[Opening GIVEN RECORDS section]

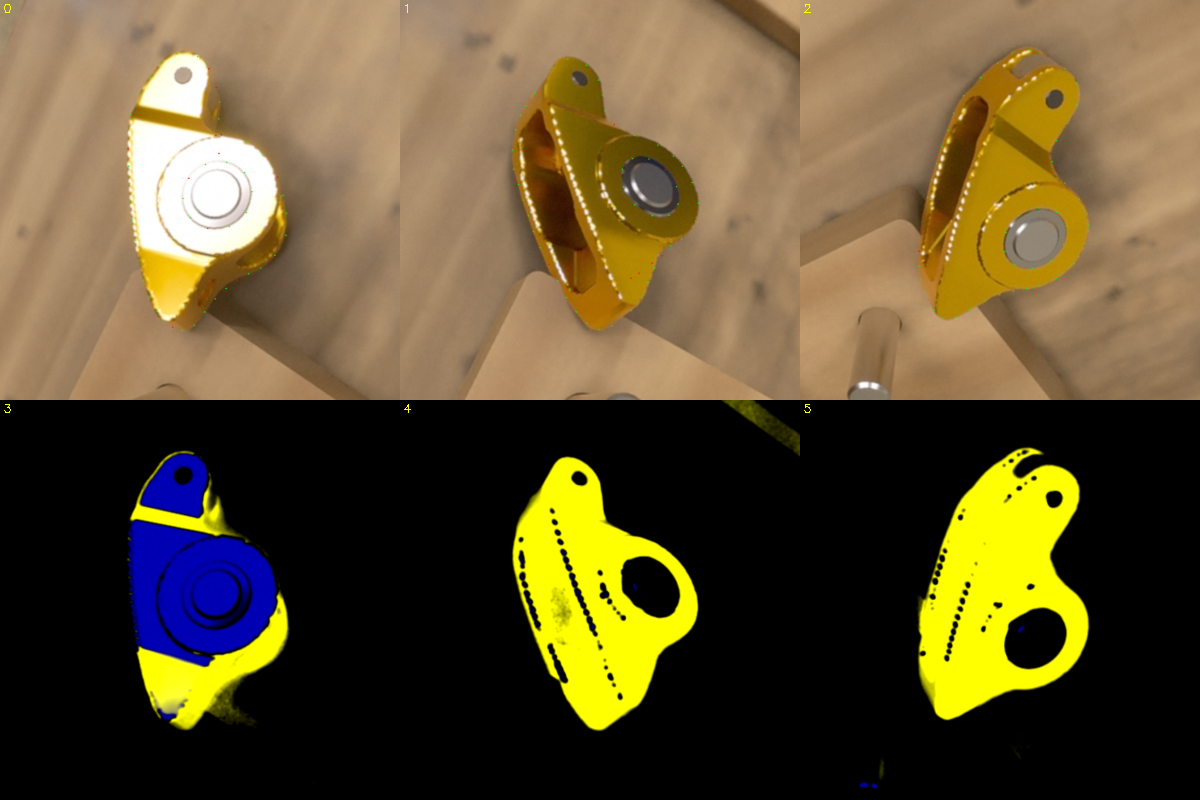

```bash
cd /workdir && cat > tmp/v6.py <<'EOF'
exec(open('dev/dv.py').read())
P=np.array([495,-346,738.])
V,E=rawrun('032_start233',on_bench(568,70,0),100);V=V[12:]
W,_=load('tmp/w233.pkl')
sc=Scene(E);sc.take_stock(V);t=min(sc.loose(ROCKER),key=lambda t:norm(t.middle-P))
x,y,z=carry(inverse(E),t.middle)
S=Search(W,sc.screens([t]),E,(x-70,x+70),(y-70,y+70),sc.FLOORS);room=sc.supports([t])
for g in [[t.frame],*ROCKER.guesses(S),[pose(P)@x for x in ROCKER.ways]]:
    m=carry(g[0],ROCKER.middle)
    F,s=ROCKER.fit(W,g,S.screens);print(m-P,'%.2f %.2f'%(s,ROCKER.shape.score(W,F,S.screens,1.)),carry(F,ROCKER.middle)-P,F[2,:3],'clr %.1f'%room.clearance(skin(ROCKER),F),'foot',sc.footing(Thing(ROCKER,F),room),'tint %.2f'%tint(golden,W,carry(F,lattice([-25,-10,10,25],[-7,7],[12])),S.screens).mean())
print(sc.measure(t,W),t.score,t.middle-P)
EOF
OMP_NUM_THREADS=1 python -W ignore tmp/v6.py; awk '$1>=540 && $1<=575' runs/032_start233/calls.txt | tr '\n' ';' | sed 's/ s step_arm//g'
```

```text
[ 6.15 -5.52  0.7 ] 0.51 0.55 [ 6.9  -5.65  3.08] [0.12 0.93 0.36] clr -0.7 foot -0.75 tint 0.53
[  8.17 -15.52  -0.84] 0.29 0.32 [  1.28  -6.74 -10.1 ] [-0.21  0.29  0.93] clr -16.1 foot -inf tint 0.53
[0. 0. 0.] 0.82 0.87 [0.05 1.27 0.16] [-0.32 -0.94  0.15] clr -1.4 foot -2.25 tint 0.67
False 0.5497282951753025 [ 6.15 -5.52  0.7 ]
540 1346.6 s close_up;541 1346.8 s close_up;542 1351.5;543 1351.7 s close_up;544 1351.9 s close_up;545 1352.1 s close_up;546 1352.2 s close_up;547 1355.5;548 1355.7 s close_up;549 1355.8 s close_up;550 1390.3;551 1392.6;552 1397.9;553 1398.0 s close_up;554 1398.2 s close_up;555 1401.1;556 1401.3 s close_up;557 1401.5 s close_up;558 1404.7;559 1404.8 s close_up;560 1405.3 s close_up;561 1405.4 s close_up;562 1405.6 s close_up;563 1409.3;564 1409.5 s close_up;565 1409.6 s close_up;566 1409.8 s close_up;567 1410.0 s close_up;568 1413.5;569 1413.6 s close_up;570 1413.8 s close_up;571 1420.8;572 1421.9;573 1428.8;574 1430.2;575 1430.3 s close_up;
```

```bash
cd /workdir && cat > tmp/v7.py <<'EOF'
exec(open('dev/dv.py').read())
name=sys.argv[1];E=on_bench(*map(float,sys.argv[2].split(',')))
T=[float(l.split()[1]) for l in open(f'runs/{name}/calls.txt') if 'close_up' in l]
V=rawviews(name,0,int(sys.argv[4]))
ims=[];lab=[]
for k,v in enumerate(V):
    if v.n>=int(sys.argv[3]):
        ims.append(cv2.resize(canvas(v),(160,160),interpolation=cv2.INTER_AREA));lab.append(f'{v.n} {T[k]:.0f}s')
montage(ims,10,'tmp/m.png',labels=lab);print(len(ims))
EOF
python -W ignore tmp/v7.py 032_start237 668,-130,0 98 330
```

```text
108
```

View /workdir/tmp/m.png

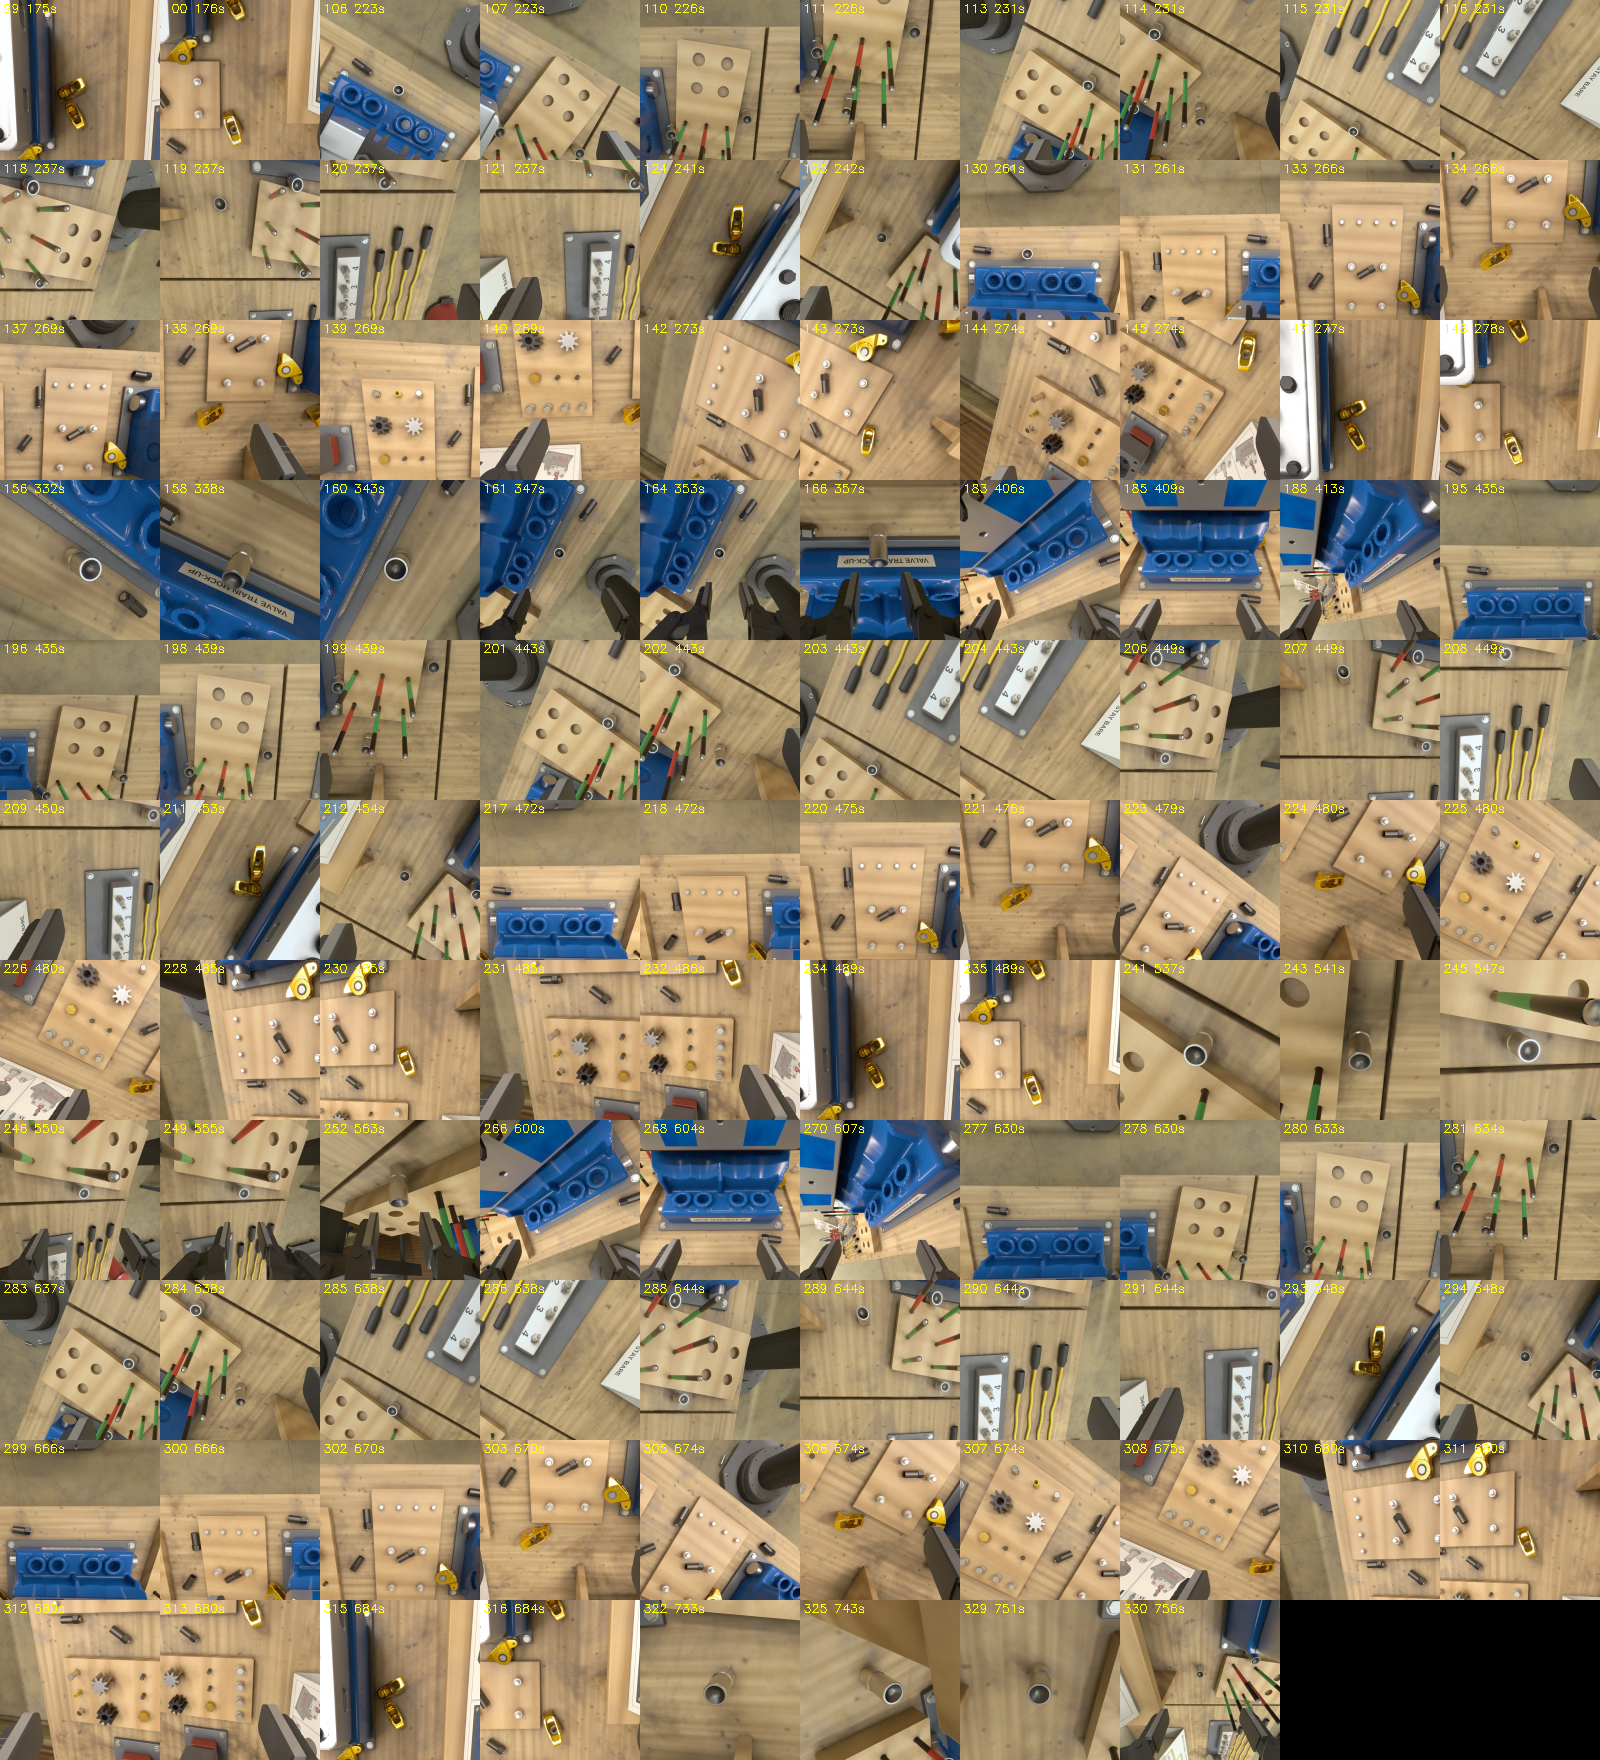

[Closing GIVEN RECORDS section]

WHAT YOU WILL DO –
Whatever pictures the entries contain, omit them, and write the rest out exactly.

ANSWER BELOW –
```bash
cd /workdir && cat > tmp/v6.py <<'EOF'
exec(open('dev/dv.py').read())
P=np.array([495,-346,738.])
V,E=rawrun('032_start233',on_bench(568,70,0),100);V=V[12:]
W,_=load('tmp/w233.pkl')
sc=Scene(E);sc.take_stock(V);t=min(sc.loose(ROCKER),key=lambda t:norm(t.middle-P))
x,y,z=carry(inverse(E),t.middle)
S=Search(W,sc.screens([t]),E,(x-70,x+70),(y-70,y+70),sc.FLOORS);room=sc.supports([t])
for g in [[t.frame],*ROCKER.guesses(S),[pose(P)@x for x in ROCKER.ways]]:
    m=carry(g[0],ROCKER.middle)
    F,s=ROCKER.fit(W,g,S.screens);print(m-P,'%.2f %.2f'%(s,ROCKER.shape.score(W,F,S.screens,1.)),carry(F,ROCKER.middle)-P,F[2,:3],'clr %.1f'%room.clearance(skin(ROCKER),F),'foot',sc.footing(Thing(ROCKER,F),room),'tint %.2f'%tint(golden,W,carry(F,lattice([-25,-10,10,25],[-7,7],[12])),S.screens).mean())
print(sc.measure(t,W),t.score,t.middle-P)
EOF
OMP_NUM_THREADS=1 python -W ignore tmp/v6.py; awk '$1>=540 && $1<=575' runs/032_start233/calls.txt | tr '\n' ';' | sed 's/ s step_arm//g'
```

```text
[ 6.15 -5.52  0.7 ] 0.51 0.55 [ 6.9  -5.65  3.08] [0.12 0.93 0.36] clr -0.7 foot -0.75 tint 0.53
[  8.17 -15.52  -0.84] 0.29 0.32 [  1.28  -6.74 -10.1 ] [-0.21  0.29  0.93] clr -16.1 foot -inf tint 0.53
[0. 0. 0.] 0.82 0.87 [0.05 1.27 0.16] [-0.32 -0.94  0.15] clr -1.4 foot -2.25 tint 0.67
False 0.5497282951753025 [ 6.15 -5.52  0.7 ]
540 1346.6 s close_up;541 1346.8 s close_up;542 1351.5;543 1351.7 s close_up;544 1351.9 s close_up;545 1352.1 s close_up;546 1352.2 s close_up;547 1355.5;548 1355.7 s close_up;549 1355.8 s close_up;550 1390.3;551 1392.6;552 1397.9;553 1398.0 s close_up;554 1398.2 s close_up;555 1401.1;556 1401.3 s close_up;557 1401.5 s close_up;558 1404.7;559 1404.8 s close_up;560 1405.3 s close_up;561 1405.4 s close_up;562 1405.6 s close_up;563 1409.3;564 1409.5 s close_up;565 1409.6 s close_up;566 1409.8 s close_up;567 1410.0 s close_up;568 1413.5;569 1413.6 s close_up;570 1413.8 s close_up;571 1420.8;572 1421.9;573 1428.8;574 1430.2;575 1430.3 s close_up;
```

```bash
cd /workdir && cat > tmp/v7.py <<'EOF'
exec(open('dev/dv.py').read())
name=sys.argv[1];E=on_bench(*map(float,sys.argv[2].split(',')))
T=[float(l.split()[1]) for l in open(f'runs/{name}/calls.txt') if 'close_up' in l]
V=rawviews(name,0,int(sys.argv[4]))
ims=[];lab=[]
for k,v in enumerate(V):
    if v.n>=int(sys.argv[3]):
        ims.append(cv2.resize(canvas(v),(160,160),interpolation=cv2.INTER_AREA));lab.append(f'{v.n} {T[k]:.0f}s')
montage(ims,10,'tmp/m.png',labels=lab);print(len(ims))
EOF
python -W ignore tmp/v7.py 032_start237 668,-130,0 98 330
```

```text
108
```

View /workdir/tmp/m.png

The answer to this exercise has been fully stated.